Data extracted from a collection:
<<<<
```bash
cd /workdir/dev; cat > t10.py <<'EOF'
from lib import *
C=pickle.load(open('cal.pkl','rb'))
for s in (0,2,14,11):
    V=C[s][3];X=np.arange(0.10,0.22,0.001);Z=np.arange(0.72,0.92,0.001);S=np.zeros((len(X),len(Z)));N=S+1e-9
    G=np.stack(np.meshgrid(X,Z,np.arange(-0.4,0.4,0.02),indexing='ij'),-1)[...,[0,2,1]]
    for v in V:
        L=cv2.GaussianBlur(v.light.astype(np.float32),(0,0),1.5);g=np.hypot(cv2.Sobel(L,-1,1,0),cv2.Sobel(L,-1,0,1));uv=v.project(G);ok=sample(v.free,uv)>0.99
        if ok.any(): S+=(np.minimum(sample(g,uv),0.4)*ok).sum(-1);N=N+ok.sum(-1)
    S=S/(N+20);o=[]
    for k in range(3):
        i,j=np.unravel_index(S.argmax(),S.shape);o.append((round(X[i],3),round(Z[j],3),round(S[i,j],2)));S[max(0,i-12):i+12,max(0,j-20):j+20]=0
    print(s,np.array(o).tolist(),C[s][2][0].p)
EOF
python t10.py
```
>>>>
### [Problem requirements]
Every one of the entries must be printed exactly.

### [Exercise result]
```bash
cd /workdir/dev; cat > t10.py <<'EOF'
from lib import *
C=pickle.load(open('cal.pkl','rb'))
for s in (0,2,14,11):
    V=C[s][3];X=np.arange(0.10,0.22,0.001);Z=np.arange(0.72,0.92,0.001);S=np.zeros((len(X),len(Z)));N=S+1e-9
    G=np.stack(np.meshgrid(X,Z,np.arange(-0.4,0.4,0.02),indexing='ij'),-1)[...,[0,2,1]]
    for v in V:
        L=cv2.GaussianBlur(v.light.astype(np.float32),(0,0),1.5);g=np.hypot(cv2.Sobel(L,-1,1,0),cv2.Sobel(L,-1,0,1));uv=v.project(G);ok=sample(v.free,uv)>0.99
        if ok.any(): S+=(np.minimum(sample(g,uv),0.4)*ok).sum(-1);N=N+ok.sum(-1)
    S=S/(N+20);o=[]
    for k in range(3):
        i,j=np.unravel_index(S.argmax(),S.shape);o.append((round(X[i],3),round(Z[j],3),round(S[i,j],2)));S[max(0,i-12):i+12,max(0,j-20):j+20]=0
    print(s,np.array(o).tolist(),C[s][2][0].p)
EOF
python t10.py
```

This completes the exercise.